Татьяна Камоза
Вряд ли самые громкие слова благодарности в адрес Наташи и Бориса смогут по-настоящему передать то, что я чувствую по отношению к ним. И это правда. А надо бы как-то постараться и хотя бы вот так, письменно и на большом расстоянии, объяснить, что для меня сделали и что для меня значат эти люди.
Впрочем, по порядку если говорить, то нужна ведь и предыстория.
Для меня все начало складываться неблагополучно три года назад, когда дикие боли толкнули по больницам, и начался весь этот бред под названием «родная советская медицина». Она и осталась советской, только прибавились еще развращенность деньгами и отсутствие профессионализма, ответственности за больного и прочие штуки из клятвы Гиппократа.
Все мы — те, кто сталкивается с тяжелой болезнью, с угрозой потери жизни или, как в моем случае, потерей движения, знаем три страшных вещи: тебе больно всегда, тебе страшно всегда и ты одинок. Всегда. Не хочу обидеть переживающих близких людей, но это так. Особенно, если мы близких пытаемся беречь, а значит — терпеть, то есть справляться в одиночку.
Так вот, когда в моей бедолажной жизни появилась «Наташа из Израиля», я перестала быть одна. Одна — против боли, страха и одиночества. Как вот это выразить в «спасибах»?

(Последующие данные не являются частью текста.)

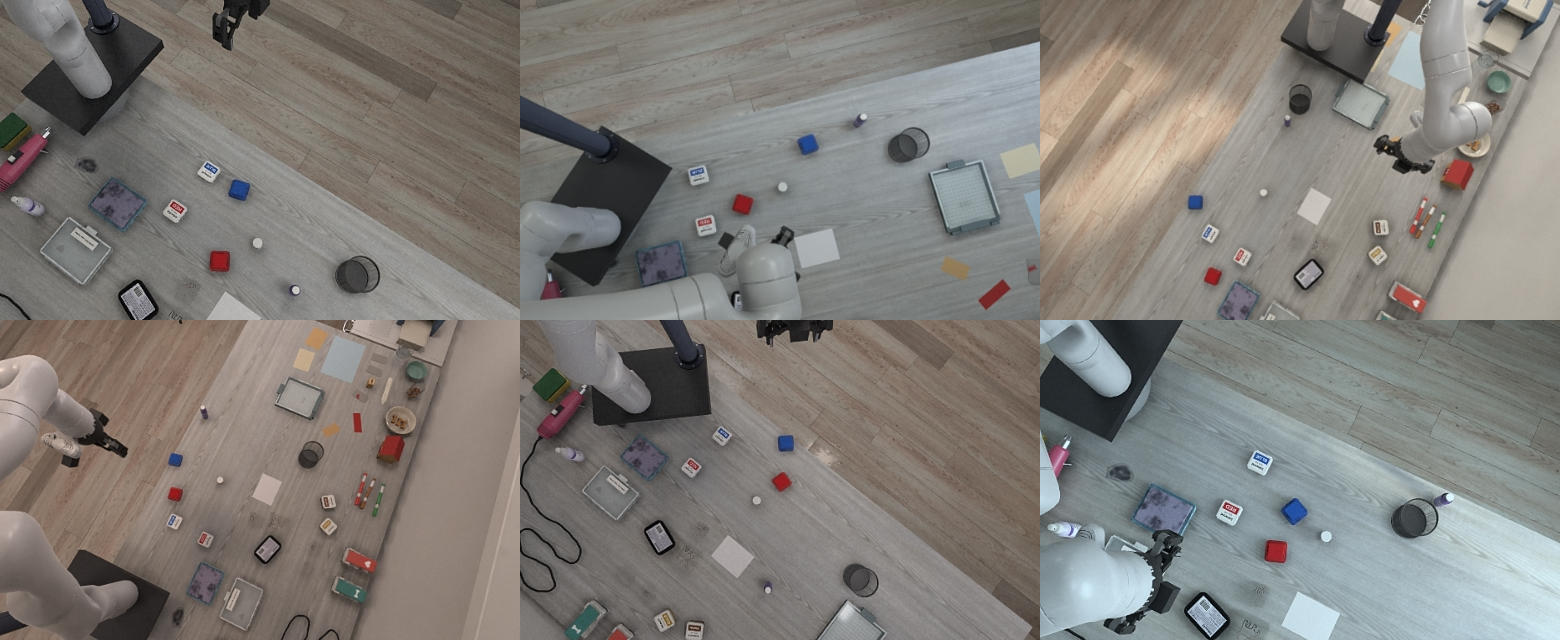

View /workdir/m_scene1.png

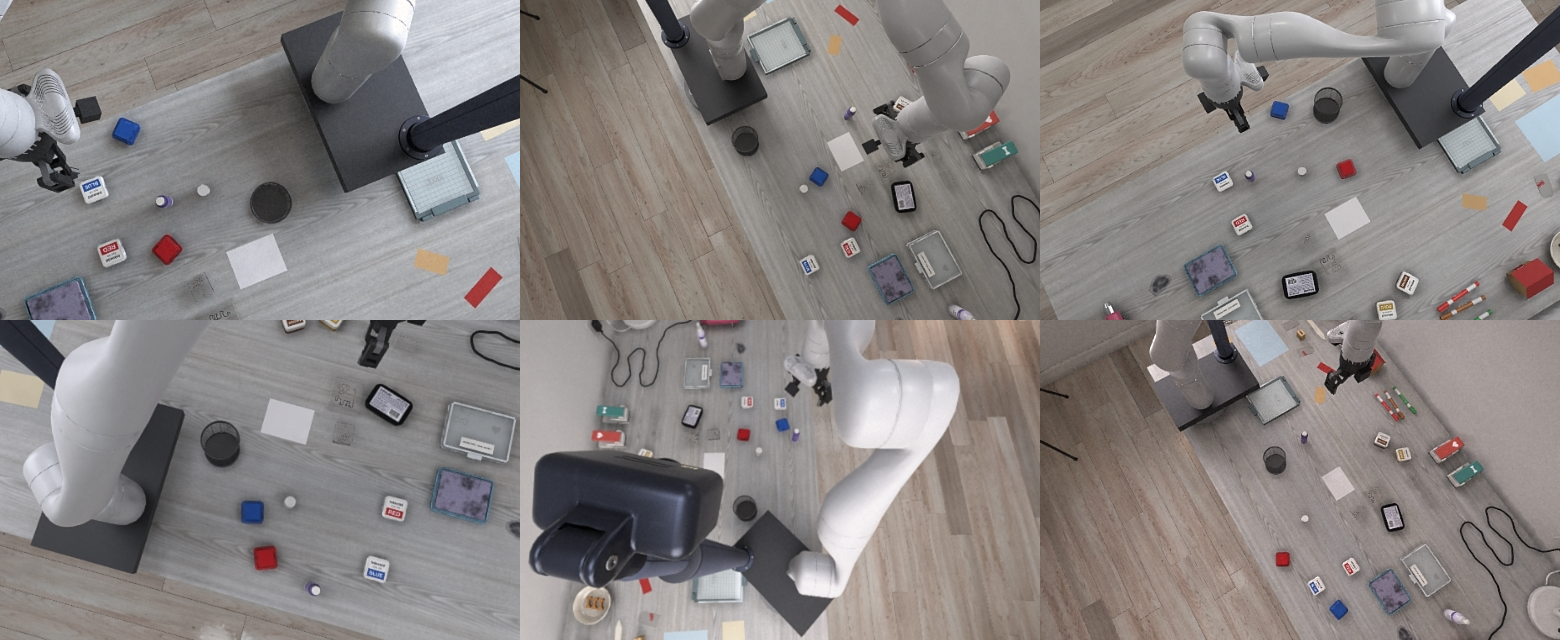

До этого у меня что только не находили… В знаменитом Центре акушерства и гинекологии РАМН уже повезли на операцию, чулки выдали и пить не давали, каталка приехала! Слава богу, что упросила, сперва, посмотреть на кресле — и тут случайно выяснилось, что оперировать нечего! То есть вообще. Отправили к нефрологам — мол, почки это у вас. Кстати, 4 дня в этом центре обошлись мне в 3 тысячи долларов — за это чуть не разрезали и выписали без диагноза!
Нефрологи Пироговки долго вертели-крутили, чуть тоже не разрезали, но я была уже ученая и не далась. И потому, ничего не найдя толком, меня послали… дальше. Боли в половине тела только усиливались, а я жила по принципу «пойди туда — не знаю куда, найди то — не знаю что». Наконец все сошлись на том, что это позвоночник.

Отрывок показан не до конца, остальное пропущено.